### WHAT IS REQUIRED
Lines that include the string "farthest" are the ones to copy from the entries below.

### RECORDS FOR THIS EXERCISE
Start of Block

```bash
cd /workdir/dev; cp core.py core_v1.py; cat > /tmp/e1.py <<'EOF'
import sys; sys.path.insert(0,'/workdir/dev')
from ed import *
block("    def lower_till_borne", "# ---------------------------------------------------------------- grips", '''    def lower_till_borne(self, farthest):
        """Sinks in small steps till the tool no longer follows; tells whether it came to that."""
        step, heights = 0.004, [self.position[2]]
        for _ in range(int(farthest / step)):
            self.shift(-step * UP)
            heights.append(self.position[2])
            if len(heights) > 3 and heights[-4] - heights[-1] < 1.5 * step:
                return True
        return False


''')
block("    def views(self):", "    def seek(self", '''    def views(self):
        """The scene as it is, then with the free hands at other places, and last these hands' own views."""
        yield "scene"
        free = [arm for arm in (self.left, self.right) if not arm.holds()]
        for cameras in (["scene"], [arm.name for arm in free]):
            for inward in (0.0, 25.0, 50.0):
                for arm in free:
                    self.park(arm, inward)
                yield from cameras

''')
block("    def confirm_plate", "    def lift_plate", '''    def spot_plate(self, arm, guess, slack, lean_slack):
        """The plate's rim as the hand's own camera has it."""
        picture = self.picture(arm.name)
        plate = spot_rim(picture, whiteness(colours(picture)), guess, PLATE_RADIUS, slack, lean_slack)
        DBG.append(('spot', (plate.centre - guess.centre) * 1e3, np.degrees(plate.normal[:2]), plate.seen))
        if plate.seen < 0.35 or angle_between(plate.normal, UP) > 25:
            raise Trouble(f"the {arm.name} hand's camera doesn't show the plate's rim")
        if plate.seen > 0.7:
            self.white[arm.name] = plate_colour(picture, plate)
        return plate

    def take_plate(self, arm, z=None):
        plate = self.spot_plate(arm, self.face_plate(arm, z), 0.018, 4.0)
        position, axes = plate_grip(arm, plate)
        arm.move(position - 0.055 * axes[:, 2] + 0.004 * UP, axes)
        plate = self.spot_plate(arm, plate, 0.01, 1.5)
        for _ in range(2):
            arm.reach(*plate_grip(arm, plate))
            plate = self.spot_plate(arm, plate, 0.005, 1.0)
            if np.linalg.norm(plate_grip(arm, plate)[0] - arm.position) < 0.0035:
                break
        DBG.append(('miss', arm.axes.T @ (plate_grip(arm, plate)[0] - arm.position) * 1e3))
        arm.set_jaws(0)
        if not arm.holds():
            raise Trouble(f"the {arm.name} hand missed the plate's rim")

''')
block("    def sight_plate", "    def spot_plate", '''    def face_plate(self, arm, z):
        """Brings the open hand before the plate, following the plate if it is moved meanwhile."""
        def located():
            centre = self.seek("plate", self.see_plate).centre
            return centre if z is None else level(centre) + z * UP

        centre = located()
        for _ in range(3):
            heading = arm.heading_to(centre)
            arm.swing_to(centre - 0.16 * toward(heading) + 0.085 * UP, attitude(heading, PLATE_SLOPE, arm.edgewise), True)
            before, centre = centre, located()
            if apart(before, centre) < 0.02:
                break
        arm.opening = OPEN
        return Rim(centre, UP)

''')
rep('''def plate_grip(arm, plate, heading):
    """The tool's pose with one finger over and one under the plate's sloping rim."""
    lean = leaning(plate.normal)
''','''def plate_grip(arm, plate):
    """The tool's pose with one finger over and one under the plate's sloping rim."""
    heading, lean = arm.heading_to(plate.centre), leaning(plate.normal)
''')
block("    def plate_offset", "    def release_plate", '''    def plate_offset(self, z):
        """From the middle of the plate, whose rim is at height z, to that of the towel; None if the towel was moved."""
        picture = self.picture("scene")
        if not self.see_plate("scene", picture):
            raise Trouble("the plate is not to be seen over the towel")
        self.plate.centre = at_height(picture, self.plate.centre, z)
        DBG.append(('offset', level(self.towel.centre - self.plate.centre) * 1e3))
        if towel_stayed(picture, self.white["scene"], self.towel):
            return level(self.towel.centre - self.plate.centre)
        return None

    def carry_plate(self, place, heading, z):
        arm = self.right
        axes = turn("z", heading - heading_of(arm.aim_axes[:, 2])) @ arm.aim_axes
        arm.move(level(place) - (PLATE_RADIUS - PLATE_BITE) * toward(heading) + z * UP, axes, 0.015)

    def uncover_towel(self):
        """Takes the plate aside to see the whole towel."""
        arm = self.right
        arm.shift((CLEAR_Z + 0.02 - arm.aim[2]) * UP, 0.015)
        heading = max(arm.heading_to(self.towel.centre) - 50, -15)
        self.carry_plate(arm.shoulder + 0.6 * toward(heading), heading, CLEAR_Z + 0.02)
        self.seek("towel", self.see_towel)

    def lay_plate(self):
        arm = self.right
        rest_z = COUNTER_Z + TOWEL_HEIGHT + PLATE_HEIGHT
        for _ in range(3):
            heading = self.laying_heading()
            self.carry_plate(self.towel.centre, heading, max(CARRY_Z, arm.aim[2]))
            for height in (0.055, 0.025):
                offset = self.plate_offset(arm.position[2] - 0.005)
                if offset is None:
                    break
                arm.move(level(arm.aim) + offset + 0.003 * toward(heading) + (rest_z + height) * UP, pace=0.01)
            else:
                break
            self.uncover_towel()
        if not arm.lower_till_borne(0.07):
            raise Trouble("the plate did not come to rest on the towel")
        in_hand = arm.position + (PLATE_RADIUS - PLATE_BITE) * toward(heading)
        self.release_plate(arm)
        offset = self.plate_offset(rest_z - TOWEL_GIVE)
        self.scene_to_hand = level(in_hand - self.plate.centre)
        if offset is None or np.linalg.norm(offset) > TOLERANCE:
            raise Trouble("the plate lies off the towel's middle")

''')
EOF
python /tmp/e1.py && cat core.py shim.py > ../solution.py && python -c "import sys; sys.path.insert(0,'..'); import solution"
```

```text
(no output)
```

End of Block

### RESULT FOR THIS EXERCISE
block("    def lower_till_borne", "# ---------------------------------------------------------------- grips", '''    def lower_till_borne(self, farthest):
        for _ in range(int(farthest / step)):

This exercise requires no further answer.